Quarterly report pursuant to Section 13 or 15(d)


6 Months Ended
Jun. 30, 2023
Accounting Policies [Abstract]  



Use of Estimates


The preparation of condensed consolidated financial statements in conformity with U.S. GAAP requires management to make estimates and assumptions that affect the reported amounts of assets and liabilities and disclosure of contingent assets and liabilities at the date of the consolidated financial statements and the reported amounts of revenues and expenses during the reporting period. Actual results could differ from those estimates. Significant estimates include the valuation allowance on the Company’s deferred tax assets, and the useful lives of fixed assets.

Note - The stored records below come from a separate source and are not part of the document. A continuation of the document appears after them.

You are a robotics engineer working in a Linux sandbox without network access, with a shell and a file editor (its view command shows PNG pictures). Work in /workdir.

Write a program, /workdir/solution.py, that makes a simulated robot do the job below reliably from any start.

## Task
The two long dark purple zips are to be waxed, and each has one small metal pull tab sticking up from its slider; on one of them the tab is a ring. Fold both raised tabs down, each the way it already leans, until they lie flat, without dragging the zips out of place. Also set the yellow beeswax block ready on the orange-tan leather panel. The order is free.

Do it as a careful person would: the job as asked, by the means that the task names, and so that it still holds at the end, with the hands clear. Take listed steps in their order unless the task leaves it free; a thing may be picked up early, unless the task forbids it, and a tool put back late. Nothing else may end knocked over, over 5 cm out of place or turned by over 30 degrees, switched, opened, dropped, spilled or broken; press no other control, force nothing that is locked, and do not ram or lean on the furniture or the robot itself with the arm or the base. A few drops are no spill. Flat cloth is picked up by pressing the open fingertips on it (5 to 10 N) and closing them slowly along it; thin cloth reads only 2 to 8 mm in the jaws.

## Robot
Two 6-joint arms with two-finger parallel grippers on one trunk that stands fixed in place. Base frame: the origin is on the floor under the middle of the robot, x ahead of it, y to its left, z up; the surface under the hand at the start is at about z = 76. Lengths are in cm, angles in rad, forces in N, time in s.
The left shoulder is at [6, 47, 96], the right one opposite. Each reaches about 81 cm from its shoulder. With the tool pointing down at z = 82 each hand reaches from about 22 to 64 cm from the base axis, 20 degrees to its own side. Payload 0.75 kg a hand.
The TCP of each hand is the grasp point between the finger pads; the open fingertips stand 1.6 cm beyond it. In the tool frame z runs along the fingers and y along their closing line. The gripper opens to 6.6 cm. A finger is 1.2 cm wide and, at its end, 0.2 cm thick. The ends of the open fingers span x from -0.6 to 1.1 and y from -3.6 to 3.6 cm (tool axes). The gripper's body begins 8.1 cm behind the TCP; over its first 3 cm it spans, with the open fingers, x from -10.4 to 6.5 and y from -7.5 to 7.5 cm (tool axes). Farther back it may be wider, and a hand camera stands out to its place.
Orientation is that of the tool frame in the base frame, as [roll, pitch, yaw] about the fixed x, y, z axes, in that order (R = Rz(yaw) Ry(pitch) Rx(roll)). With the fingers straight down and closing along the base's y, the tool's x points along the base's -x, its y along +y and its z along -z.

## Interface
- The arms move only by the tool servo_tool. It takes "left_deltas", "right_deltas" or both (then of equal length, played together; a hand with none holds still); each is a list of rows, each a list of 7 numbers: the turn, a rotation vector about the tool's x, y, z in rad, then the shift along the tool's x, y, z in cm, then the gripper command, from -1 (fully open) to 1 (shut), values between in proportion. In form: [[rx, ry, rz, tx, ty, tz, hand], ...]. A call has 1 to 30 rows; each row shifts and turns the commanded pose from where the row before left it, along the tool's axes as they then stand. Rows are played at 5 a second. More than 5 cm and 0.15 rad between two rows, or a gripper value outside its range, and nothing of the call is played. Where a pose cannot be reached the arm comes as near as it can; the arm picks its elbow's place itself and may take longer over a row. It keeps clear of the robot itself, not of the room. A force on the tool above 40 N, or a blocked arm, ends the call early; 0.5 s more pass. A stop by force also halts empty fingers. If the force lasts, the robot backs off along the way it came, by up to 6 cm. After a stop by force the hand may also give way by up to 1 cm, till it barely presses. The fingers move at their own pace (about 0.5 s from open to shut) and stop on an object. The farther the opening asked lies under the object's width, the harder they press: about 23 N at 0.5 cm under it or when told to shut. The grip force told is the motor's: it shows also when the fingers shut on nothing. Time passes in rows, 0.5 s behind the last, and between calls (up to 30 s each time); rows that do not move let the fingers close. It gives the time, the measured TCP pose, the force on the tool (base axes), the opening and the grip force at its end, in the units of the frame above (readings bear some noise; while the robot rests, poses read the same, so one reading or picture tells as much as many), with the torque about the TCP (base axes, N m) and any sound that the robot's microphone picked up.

Principles of Consolidation


The accompanying condensed consolidated financial statements include all of the accounts of the Company and its wholly owned subsidiary, OncoSelect® Therapeutics, LLC. All significant intercompany balances and transactions have been eliminated.


Cash and Cash Equivalents


For the purpose of the statement of cash flows, the Company considers all highly liquid investments with original maturities of three months or less at the time of purchase to be cash equivalents. Cash equivalents are stated at cost, which approximates market value, because of the short maturity of these instruments.


Concentration of Risk


The Company has significant cash balances at financial institutions which throughout the year regularly exceed the federally insured limit of $250,000. Any loss incurred or a lack of access to such funds could have a significant adverse impact on the Company’s financial condition, results of operations, and cash flow.


Advertising expense


The Company expenses all advertising costs as incurred. Advertising expense was approximately $28,000 and $3,000 for the six months and $22,000 and $0 for the three months ended June 30, 2023 and 2022, respectively.


Loss Per Share


Basic earnings (loss) per share is computed by dividing net income (loss) attributable to common stockholders by the weighted-average number of shares of the Company’s common stock, par value $0.007 per share (the “Common Stock”) outstanding during the period. Diluted earnings per share is computed by dividing net income attributable to common stockholders by the sum of the weighted-average number of shares of Common Stock outstanding during the period and the weighted-average number of dilutive Common Stock equivalents outstanding during the period, using the treasury stock method. Dilutive Common Stock equivalents are comprised of in-the-money stock options, convertible notes payable, and warrants based on the average stock price for each period using the treasury stock method.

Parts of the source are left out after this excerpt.